Die Frage der Einladung war gleichzeitig auch der Auftakt zu einer personalisierten, AI-gestützten Experience, bei der Besucher sich individuell angesprochen fühlen sollten. So kam der Weihnachts-Gruss als “Save the date” mit einem Weihnachtsbaum-Anhänger per Brief und Post. Darauf folgte ein Email-Reminder mit Double opt-in zur Anmeldung zur Party, die Bestätigung wurde automatisch durch ein SMS durchgeführt, ausgelöst im Back-end. Ein kleiner Blick auf die Technologie: Wir hatten u.a. ein vue.js-Frontend und graphQL-Backend im Einsatz.
Die Authentifizierung per SMS führte schliesslich zum Konfigurator im Tinder-Stil, dem ersten Teil des Panto-Bots. Auch hier konnten wir dank automatischer Deployment-Prozessen sicherstellen, dass es keinerlei aussergewöhnliche Belastungen und zusätzliche Aufwände gab. Wichtig zu wissen für alle unsere Kunden: Derartige vollautomatisierte Prozesse sind nahezu (wir wissen, es gibt keine 100% Garantien) fehlerfrei und extrem ressourcenschonend. Damit verbleibt mehr Zeit (= Ressourcen = Budget) für Iterationen etwa bei Strategie, UX, Entwicklung und zusätzlichen Features. Am Ende bedeuten mehr Ressourcen mehr Möglichkeiten unternehmerischen Wert zu schaffen.

Daten verstehen

Wir haben Daten gesammelt: Über die Anmeldungen, Rückantworten, die Antworten auf die Stimmungsbilder im Konfigurator (und damit die Präferenzen unserer Gäste hinsichtlich ihrer Menu-Vorlieben), alle Getränke, etwa wer was und wie viel getrunken (oder für andere Gäste mitgenommen) hatte. Alle diese Daten werden demnächst selbstverständlich vernichtet. Es sind deine Daten: Ruf uns an, falls du wirklich Bescheid wissen willst… Hinsichtlich AI und ML macht ein einmaliges Event mit einer einmaligen Datensammlung wenig Sinn. Erst in der strukturierten Wiederholung der Erhebung lassen sich Erkenntnisse hinsichtlich Planung oder Besucherströme auswerten.

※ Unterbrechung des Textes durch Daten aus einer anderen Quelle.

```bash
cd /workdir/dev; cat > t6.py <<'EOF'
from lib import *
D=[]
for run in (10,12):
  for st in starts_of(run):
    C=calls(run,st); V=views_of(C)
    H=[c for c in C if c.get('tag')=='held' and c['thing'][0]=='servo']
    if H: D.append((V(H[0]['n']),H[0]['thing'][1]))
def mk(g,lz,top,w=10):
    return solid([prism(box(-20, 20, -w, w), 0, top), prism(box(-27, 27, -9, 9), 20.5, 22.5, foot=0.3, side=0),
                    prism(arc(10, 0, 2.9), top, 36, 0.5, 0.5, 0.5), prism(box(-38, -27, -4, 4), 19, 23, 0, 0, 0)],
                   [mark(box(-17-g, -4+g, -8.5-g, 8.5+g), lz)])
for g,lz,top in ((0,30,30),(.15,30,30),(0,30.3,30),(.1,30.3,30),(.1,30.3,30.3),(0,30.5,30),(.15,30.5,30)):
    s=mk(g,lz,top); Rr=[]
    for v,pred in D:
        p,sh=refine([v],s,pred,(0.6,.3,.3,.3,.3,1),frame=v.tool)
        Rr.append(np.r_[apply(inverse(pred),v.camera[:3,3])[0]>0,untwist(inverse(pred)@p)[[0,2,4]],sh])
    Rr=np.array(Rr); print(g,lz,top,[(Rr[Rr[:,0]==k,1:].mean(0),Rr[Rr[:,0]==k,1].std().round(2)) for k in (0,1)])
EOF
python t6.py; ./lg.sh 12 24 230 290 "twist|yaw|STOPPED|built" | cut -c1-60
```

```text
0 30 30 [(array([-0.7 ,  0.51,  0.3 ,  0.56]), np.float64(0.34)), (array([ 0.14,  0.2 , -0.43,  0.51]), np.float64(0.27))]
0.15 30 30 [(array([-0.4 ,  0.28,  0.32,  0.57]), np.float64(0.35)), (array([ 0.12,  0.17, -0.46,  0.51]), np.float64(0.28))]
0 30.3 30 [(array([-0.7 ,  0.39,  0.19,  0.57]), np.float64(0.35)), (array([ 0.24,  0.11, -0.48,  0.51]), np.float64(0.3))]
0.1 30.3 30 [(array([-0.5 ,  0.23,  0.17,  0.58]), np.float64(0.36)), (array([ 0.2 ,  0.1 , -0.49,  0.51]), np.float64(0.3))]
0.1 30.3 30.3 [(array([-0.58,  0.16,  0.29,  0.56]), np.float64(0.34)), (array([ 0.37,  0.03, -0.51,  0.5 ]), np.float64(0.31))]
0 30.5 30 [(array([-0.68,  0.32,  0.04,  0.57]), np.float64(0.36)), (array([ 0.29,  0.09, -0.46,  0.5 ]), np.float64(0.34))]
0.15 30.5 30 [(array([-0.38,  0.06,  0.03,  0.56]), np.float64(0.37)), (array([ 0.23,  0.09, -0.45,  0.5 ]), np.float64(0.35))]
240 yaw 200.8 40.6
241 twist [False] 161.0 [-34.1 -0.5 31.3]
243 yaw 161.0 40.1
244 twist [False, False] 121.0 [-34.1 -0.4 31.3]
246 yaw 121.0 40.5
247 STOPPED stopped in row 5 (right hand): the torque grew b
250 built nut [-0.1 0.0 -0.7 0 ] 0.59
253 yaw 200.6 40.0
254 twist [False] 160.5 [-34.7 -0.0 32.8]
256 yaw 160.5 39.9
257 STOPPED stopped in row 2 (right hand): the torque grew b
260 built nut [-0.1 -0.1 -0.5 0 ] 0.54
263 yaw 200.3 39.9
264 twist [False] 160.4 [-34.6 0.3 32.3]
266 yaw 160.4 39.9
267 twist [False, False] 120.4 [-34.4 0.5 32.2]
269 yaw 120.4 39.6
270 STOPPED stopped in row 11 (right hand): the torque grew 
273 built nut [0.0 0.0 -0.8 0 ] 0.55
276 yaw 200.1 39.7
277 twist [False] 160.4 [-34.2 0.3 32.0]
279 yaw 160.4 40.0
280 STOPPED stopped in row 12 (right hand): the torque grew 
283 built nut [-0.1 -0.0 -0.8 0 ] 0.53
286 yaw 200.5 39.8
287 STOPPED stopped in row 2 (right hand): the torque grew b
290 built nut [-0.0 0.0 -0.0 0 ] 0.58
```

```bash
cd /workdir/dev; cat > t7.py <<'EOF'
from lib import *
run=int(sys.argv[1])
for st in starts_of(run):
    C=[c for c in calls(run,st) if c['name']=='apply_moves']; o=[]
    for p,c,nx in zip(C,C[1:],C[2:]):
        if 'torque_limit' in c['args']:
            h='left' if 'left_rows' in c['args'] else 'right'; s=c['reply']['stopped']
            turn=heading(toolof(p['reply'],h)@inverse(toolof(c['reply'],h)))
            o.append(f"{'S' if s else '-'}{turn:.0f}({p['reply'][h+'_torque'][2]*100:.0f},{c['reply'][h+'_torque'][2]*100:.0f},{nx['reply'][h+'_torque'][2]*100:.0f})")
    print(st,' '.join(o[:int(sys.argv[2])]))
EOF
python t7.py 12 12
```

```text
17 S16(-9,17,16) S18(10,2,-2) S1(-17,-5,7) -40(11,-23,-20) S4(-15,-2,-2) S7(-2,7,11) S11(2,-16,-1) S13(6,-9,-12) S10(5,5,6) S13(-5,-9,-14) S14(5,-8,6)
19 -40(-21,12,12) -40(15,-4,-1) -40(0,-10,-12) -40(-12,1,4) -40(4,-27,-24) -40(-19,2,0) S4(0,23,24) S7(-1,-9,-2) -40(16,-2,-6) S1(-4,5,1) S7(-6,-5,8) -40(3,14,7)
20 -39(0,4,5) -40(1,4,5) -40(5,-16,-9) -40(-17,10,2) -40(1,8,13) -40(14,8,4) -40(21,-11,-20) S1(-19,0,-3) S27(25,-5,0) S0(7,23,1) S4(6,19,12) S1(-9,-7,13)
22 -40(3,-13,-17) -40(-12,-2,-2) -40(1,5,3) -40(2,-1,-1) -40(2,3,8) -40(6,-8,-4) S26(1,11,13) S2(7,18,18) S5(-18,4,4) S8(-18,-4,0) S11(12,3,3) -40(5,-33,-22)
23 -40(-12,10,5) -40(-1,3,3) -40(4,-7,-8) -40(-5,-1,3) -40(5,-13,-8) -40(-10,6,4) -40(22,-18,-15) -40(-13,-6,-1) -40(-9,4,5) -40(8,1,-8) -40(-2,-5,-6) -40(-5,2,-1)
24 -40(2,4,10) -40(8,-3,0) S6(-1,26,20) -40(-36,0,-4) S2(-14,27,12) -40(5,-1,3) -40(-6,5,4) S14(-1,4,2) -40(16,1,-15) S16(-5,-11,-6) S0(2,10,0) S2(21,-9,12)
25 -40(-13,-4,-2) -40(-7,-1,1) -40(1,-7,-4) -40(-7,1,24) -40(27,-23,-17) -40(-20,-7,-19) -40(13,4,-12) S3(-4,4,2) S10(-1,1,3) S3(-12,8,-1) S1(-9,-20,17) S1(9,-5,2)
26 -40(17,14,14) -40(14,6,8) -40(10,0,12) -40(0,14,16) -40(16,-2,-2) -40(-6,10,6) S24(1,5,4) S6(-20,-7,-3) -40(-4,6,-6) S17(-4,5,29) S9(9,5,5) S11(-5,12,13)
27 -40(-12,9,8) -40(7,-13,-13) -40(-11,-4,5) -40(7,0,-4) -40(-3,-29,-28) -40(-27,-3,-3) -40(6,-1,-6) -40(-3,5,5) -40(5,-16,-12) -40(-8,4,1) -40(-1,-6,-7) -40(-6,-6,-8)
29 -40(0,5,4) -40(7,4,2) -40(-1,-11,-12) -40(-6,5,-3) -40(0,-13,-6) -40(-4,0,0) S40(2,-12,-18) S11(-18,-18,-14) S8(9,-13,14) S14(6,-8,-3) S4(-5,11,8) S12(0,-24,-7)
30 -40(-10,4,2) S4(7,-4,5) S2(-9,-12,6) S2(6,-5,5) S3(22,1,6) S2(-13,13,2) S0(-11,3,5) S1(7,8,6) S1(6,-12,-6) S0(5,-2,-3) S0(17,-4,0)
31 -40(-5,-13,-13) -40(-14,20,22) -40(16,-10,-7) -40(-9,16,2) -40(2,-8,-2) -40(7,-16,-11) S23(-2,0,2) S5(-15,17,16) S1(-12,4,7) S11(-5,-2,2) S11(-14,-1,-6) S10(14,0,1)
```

Überheblich wäre es übrigens auch zu sagen, wir könnten anhand von Stimmungsbildern aus dem Konfigurator im Tinder-Stil belastbare Rückschlüsse auf den Geschmack unserer Gäste ziehen. Dennoch gilt, dass neue Erkenntnisse auch neue Methoden benötigen: Wir hatten u.a. Personen, die beim Bild mit der Spinne “swipe right” (für “gefällt mir”) gewählt hatten, einen Superpunkt in der Gewichtung für den “Mut-Raum” gegeben.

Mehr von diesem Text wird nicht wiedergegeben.